A new study from the University of California, Berkeley, found that older mice developed new muscle fibers and began to reverse aging after undergoing a plasma-thinning procedure.
At Berkeley, researchers have shown in a new study that age-reversal effects can be achieved by diluting the blood plasma of old mice, without the need for young blood (which has produced similar effects in previous studies).
In the study, the team began diluting the blood plasma of aged mice by replacing it 50% with a mixture of saline and alumina. The albumin simply replaced the proteins lost with the removal of the plasma. The result? Rejuvenation with effects on the brain, liver and muscles.
This discovery moves i dominant models to reverse aging from using young blood to removing potentially harmful aging factors from the blood.
Two hypotheses from the discovery that diluting blood rejuvenates mice
The first is that, in the mouse, rejuvenation is due to young blood carrying proteins and factors that decline with aging. The second, equally possible, is that with age some proteins in the blood become harmful. Irina Conboy, professor of bioengineering at UC Berkeley and lead author of the study, is certain. “As our science shows, the second interpretation is correct. Young blood is not needed for the rejuvenating effect: it is enough to dilute the plasma.”
Two words about plasma
In humans, the composition of blood plasma can be changed in a clinical procedure called therapeutic plasma exchange or plasmapheresis. It is a procedure currently approved by the FDA in the United States for the treatment of a variety of autoimmune diseases.

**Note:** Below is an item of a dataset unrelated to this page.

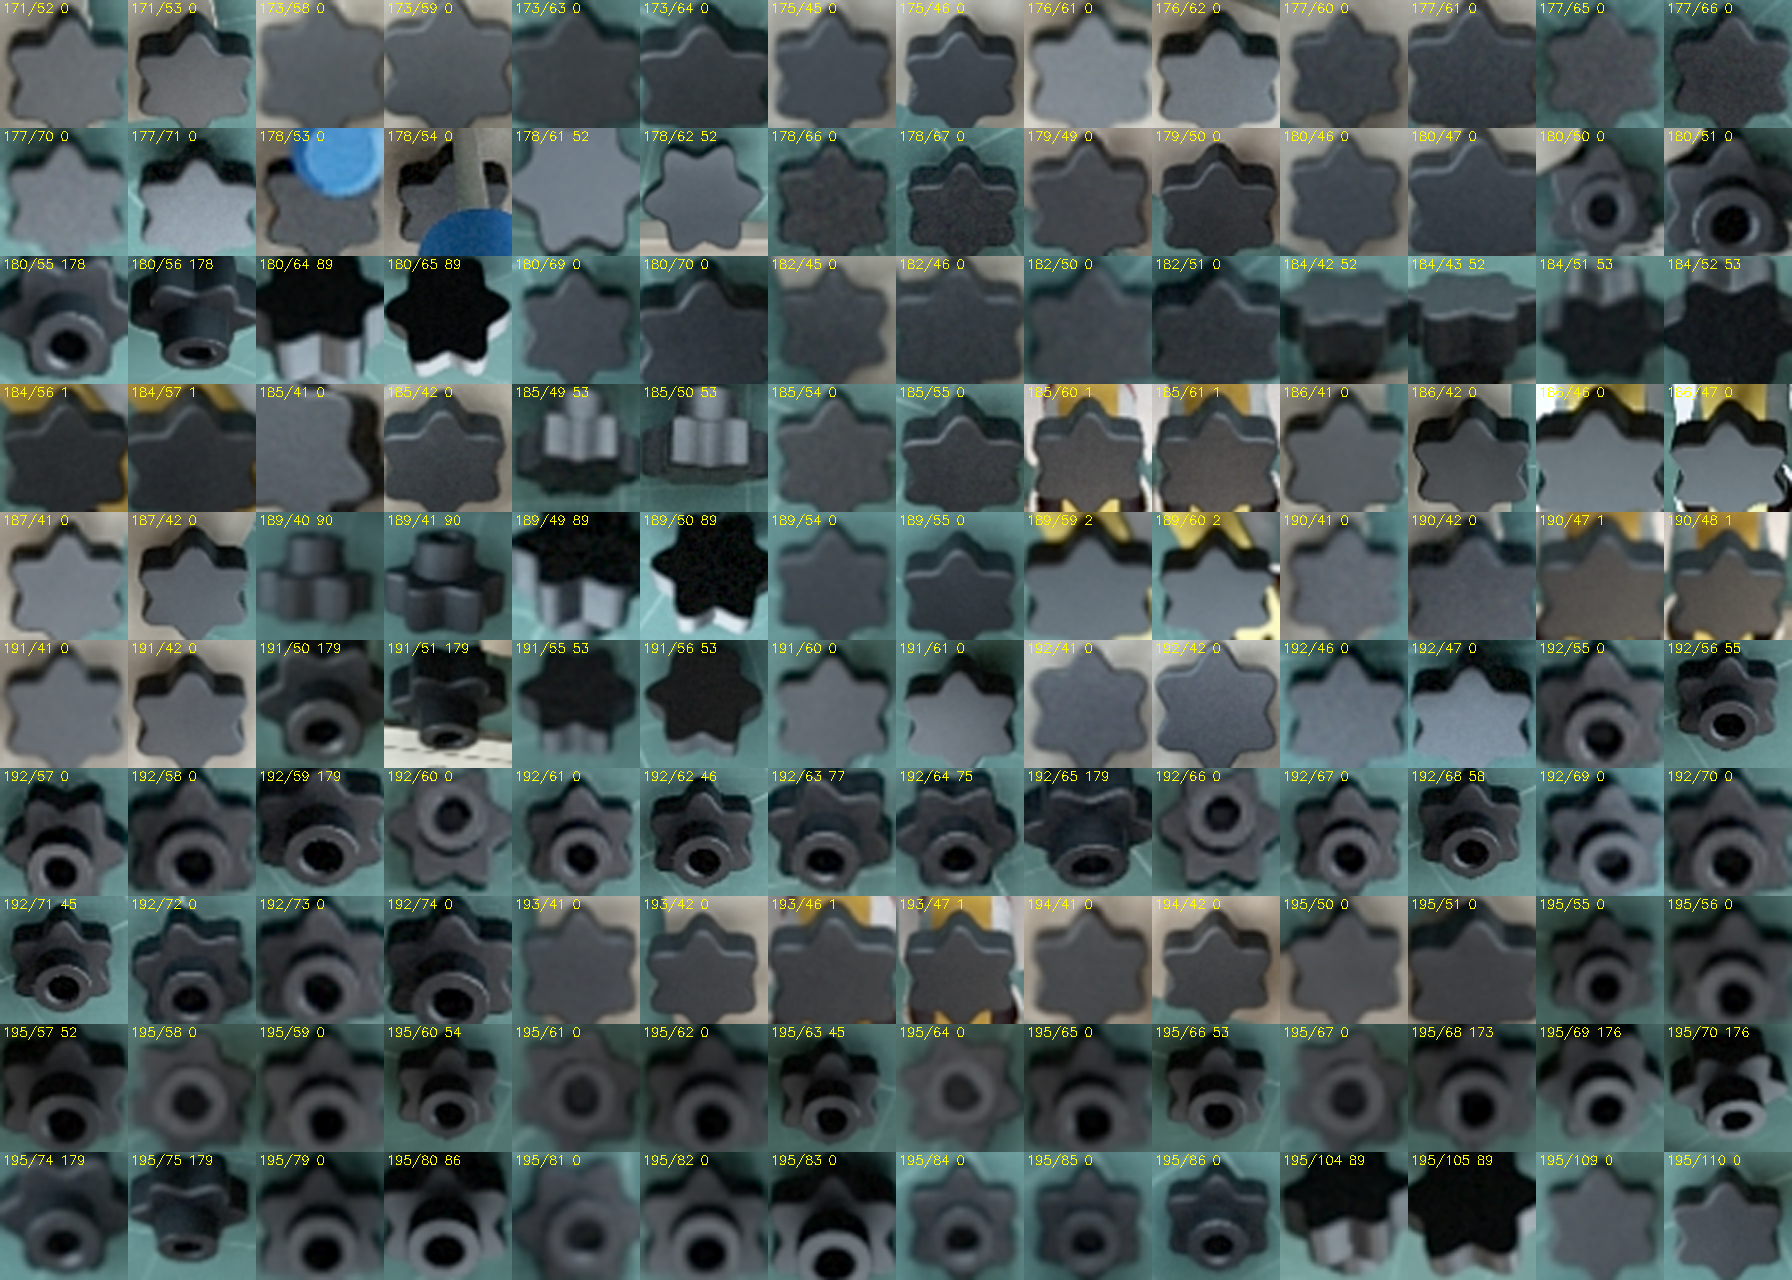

The research team is currently finalizing clinical trials to determine whether a modified plasma exchange in humans can be used to improve the overall health of older people and to treat age-associated diseases including loss of muscle mass, neurodegeneration, type diabetes 2 and immune imbalances.
The results of the study (which appears online in Aging magazine) may open the door to further research into the use of plasma exchange for both anti-aging and immunomodulation.
Aging? Transient and reversible
In the early 2000s Irina Conboy and her husband and research partner Michael Conboy had the feeling that our body's ability to regenerate damaged tissue remained alive even in old age with stem cells. Somehow, however, these cells would "turn off" with the biochemical changes due to aging.
“We had the idea that aging might be much more dynamic than people think,” Conboy said. “We thought it might be characterized by a transient and very reversible decline in regeneration. In short, a state that can be reversed by replacing deteriorated cells and tissues with healthy ones."
After the Conboys published their first, groundbreaking work in 2005, many researchers seized on the idea that specific proteins in young blood might be the key to unlocking the body's latent regenerative capabilities.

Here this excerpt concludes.